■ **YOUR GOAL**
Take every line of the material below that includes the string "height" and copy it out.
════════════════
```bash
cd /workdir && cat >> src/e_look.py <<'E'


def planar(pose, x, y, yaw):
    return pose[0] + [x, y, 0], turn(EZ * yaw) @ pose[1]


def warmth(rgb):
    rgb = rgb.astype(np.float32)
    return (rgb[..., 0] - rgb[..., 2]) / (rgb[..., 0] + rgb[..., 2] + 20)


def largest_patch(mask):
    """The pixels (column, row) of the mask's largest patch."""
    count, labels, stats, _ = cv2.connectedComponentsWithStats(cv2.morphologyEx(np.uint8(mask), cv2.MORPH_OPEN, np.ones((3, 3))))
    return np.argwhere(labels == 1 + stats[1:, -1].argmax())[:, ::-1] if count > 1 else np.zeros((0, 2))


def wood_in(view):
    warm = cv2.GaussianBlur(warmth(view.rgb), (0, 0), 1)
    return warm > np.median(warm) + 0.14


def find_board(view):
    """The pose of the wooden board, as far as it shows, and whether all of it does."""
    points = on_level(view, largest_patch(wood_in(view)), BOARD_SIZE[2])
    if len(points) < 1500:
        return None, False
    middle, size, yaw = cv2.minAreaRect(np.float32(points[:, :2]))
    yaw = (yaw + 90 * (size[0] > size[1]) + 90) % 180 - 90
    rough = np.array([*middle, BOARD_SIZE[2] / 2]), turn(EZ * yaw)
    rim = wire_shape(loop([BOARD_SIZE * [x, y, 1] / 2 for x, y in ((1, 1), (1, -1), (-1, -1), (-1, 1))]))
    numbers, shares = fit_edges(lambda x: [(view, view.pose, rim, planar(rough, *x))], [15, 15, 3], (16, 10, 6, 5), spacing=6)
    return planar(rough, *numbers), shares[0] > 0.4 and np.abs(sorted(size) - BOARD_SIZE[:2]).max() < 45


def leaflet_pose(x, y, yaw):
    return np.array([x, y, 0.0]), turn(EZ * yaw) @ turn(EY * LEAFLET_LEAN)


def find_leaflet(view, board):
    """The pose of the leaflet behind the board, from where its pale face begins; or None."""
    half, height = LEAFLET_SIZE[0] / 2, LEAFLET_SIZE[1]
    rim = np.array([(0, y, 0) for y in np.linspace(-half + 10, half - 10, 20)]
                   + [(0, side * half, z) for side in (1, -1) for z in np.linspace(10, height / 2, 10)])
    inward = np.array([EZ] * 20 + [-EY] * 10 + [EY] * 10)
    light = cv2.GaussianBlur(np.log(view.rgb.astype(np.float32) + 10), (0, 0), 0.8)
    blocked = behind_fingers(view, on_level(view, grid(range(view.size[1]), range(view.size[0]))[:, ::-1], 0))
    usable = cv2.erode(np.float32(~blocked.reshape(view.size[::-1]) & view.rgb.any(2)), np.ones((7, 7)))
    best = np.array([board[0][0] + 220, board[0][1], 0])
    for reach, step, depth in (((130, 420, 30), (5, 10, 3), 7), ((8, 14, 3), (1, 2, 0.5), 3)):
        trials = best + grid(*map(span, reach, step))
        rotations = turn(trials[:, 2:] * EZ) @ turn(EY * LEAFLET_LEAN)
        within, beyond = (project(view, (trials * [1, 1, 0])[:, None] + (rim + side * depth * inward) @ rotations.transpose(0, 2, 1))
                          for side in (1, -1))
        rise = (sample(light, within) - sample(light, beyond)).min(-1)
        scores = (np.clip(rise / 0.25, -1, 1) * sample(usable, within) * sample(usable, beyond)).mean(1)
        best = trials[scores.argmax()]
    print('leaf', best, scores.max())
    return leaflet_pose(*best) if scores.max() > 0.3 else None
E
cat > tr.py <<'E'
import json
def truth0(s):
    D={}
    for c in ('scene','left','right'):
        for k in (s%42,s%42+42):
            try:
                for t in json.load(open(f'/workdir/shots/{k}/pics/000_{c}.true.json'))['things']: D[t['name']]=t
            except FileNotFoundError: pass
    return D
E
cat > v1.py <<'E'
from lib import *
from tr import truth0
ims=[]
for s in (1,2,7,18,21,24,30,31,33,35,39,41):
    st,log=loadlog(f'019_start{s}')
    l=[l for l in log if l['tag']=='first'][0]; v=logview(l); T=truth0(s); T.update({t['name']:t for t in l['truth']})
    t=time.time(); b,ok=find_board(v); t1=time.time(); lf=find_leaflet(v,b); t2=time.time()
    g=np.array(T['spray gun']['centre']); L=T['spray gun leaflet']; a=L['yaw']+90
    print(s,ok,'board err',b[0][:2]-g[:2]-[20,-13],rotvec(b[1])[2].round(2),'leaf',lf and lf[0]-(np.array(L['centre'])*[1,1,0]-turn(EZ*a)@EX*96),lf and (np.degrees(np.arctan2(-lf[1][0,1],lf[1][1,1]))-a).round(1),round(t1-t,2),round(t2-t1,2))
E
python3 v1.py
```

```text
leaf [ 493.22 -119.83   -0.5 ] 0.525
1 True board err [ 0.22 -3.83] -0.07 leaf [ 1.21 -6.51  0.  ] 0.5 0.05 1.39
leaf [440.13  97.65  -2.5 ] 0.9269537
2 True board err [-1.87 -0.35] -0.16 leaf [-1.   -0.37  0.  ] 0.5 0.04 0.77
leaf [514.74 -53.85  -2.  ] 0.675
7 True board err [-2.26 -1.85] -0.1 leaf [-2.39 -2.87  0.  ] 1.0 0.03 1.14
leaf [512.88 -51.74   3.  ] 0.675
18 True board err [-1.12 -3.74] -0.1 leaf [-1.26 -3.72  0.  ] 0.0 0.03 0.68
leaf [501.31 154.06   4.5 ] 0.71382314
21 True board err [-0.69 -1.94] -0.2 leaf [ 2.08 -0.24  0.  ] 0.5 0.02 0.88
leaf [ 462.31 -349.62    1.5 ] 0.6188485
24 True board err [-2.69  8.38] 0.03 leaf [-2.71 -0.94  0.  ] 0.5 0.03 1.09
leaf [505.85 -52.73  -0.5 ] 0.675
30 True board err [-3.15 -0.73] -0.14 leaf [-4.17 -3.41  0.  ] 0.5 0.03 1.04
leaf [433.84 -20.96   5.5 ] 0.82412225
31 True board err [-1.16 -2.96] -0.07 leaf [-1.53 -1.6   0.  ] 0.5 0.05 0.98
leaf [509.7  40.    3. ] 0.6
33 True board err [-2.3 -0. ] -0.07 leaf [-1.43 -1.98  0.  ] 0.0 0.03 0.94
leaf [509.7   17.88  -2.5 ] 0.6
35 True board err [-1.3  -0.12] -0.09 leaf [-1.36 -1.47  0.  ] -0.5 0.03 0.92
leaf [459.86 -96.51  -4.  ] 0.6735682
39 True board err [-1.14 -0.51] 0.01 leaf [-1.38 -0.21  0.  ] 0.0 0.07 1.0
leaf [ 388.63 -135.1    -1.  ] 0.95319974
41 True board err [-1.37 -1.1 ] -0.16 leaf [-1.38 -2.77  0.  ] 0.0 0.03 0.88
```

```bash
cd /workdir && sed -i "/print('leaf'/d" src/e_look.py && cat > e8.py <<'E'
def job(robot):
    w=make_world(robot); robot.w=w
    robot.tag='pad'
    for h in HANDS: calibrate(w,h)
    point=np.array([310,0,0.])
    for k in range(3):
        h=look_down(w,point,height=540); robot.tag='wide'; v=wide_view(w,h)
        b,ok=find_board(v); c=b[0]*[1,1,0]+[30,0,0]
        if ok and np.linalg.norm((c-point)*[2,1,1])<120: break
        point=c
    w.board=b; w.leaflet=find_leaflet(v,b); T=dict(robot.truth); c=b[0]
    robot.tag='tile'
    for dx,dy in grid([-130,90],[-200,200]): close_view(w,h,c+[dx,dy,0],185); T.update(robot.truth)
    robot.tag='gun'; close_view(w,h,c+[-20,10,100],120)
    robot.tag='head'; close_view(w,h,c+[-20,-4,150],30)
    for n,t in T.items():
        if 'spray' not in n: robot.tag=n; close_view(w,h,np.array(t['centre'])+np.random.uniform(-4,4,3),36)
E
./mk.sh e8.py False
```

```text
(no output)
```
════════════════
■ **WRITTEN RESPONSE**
    half, height = LEAFLET_SIZE[0] / 2, LEAFLET_SIZE[1]
                   + [(0, side * half, z) for side in (1, -1) for z in np.linspace(10, height / 2, 10)])
        h=look_down(w,point,height=540); robot.tag='wide'; v=wide_view(w,h)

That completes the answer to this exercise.